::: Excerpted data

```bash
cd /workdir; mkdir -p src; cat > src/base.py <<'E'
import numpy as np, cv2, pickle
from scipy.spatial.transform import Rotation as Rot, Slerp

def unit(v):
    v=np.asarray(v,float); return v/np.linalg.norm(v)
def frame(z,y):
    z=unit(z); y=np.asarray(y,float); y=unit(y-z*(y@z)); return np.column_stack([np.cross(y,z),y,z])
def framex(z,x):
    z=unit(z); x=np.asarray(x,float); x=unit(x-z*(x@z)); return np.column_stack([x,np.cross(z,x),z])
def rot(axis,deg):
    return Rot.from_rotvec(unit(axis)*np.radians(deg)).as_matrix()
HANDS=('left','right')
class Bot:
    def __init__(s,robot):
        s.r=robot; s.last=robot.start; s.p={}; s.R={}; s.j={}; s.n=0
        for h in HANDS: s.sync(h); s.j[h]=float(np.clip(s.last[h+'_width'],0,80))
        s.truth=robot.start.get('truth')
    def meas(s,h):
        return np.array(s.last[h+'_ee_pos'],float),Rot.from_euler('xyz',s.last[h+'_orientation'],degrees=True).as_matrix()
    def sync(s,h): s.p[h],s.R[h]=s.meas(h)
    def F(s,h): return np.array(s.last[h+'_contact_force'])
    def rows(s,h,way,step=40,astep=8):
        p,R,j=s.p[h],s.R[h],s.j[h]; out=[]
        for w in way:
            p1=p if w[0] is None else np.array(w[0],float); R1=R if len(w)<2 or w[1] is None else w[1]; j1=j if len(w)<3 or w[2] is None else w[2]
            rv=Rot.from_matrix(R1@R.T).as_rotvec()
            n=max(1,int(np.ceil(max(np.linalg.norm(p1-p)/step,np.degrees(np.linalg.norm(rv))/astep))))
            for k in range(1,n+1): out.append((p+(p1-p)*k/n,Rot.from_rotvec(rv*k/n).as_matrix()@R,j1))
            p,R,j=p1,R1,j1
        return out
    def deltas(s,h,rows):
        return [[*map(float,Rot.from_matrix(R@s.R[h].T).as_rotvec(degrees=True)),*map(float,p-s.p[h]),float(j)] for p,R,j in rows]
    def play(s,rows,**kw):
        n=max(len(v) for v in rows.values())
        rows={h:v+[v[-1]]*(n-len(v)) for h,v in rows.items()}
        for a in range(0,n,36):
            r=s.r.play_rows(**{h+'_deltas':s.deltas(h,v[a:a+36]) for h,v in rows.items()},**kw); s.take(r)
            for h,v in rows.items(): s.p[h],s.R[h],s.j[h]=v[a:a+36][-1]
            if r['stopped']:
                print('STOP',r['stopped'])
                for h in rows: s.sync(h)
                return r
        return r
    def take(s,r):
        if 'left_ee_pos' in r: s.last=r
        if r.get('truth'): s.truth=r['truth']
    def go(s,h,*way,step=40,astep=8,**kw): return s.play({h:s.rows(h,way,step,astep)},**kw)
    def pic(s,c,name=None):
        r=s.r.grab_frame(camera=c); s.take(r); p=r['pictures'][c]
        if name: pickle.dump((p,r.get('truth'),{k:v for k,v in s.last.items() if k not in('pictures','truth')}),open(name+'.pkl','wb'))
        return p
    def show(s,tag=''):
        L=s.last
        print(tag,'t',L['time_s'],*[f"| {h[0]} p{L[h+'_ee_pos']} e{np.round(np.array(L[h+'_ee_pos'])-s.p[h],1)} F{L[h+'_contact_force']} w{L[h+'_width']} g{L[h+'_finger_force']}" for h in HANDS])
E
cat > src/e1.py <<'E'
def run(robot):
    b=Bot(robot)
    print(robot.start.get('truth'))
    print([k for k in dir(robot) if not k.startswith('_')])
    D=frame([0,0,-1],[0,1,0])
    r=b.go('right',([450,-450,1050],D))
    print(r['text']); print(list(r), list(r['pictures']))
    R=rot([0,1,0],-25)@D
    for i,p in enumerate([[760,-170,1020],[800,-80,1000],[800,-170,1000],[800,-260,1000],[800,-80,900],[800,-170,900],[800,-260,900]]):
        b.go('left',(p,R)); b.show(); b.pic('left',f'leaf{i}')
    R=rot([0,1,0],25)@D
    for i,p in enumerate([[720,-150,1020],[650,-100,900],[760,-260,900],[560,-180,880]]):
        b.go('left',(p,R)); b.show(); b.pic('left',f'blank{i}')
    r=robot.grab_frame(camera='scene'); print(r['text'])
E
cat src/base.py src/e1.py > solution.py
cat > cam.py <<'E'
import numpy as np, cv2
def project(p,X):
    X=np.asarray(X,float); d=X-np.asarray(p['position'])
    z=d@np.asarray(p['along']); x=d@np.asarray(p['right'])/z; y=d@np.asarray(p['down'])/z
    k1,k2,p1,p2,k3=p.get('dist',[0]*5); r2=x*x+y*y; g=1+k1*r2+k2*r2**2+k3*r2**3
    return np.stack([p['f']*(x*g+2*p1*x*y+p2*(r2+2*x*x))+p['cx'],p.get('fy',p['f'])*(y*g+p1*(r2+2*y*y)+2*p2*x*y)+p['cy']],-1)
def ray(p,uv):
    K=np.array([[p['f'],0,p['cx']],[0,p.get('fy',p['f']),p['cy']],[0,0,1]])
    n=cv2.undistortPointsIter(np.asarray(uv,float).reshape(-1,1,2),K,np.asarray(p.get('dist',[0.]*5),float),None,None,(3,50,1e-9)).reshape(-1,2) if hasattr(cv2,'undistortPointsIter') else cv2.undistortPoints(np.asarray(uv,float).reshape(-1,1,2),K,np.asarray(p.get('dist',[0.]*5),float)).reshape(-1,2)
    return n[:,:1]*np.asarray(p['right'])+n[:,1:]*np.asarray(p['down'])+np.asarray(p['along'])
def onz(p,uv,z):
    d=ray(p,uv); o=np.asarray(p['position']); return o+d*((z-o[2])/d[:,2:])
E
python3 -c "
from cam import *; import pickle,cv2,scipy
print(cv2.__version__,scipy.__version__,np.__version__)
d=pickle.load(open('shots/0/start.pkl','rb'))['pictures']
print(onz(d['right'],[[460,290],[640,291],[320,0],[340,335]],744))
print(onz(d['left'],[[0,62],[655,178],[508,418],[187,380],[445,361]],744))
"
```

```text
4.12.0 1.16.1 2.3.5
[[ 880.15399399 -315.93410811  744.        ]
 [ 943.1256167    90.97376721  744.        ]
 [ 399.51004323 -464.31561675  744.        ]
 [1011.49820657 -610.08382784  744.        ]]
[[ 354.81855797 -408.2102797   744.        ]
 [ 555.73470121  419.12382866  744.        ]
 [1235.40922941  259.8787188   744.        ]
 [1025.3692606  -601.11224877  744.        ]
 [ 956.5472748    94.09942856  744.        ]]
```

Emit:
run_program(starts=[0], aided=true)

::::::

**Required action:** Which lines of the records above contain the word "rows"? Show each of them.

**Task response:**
    def rows(s,h,way,step=40,astep=8):
    def deltas(s,h,rows):
        return [[*map(float,Rot.from_matrix(R@s.R[h].T).as_rotvec(degrees=True)),*map(float,p-s.p[h]),float(j)] for p,R,j in rows]
    def play(s,rows,**kw):
        n=max(len(v) for v in rows.values())
        rows={h:v+[v[-1]]*(n-len(v)) for h,v in rows.items()}
            r=s.r.play_rows(**{h+'_deltas':s.deltas(h,v[a:a+36]) for h,v in rows.items()},**kw); s.take(r)
            for h,v in rows.items(): s.p[h],s.R[h],s.j[h]=v[a:a+36][-1]
                for h in rows: s.sync(h)
    def go(s,h,*way,step=40,astep=8,**kw): return s.play({h:s.rows(h,way,step,astep)},**kw)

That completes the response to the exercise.